For better or for worse, Donald Trump became a must-watch phenomenon during the presidential election. As Trump rose to power, news-driven publishers saw a boom in traffic and subscriptions, which led some of them to create politics-themed verticals.

Data from Keywee shows that hard-news publishers had higher click-through rates on their Facebook articles than soft-news publishers around the time of the election. But since the election, the click-through rates for soft-news publishers have climbed back up. Netta Kivilis, vp of marketing at Keywee, speculated that soft news may have had higher click-through rates in December and January due to a “combination of holidays and [people] being tired of Trump.”

Source: Keywee

Newswhip data also showed a lack of engagement drop-off for lifestyle pubs. And comScore numbers show that gains among top hard-news publishers are in line with gains in other sectors.
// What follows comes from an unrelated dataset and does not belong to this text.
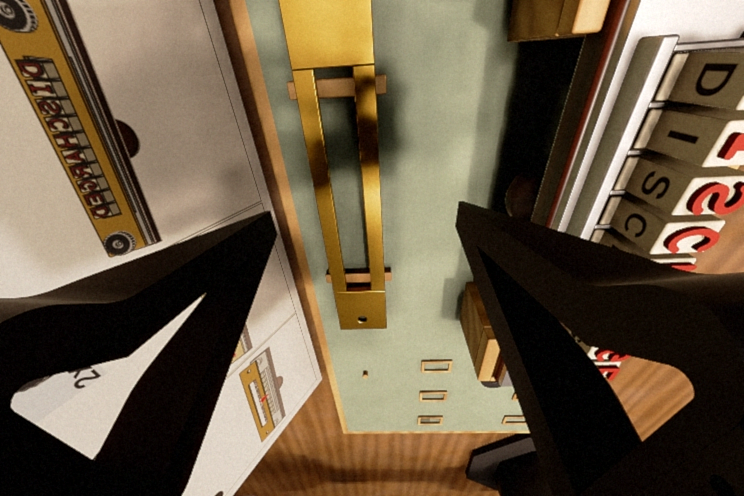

According to comScore, on average, the 10 most-visited hard-news publishers of December 2016 had about 2 percent more visitors than the 10 most-visited news publishers of December 2015. Similarly, the top lifestyle publishers, on average, had a 3 percent audience growth. Top entertainment pubs had higher growth, at 11 percent year-over-year on average, but their overall audiences are much smaller than top news and lifestyles publishers.

In past elections, a growth in entertainment traffic could be seen as people distracting themselves from the political news cycle. But traffic by category has become trickier to calculate as the lines between hard and soft news continue to blur. After all, a reality TV star is now the American president. As the lines between categories blur, publishers outside the traditional hard-news realm have found a bigger role in commenting on the news.

“Celebrities, artists, fashion designers, they are very much part of the conversation about the election and the changes upon which the world is embarking,” Goldberg said. According to Goldberg, Bustle had between 40 million to 45 million unique monthly visitors from September through December, and January will be the most-trafficked month in the website’s history, bringing in roughly 55 million uniques. ComScore data also shows that Bustle traffic grew incrementally from September through December.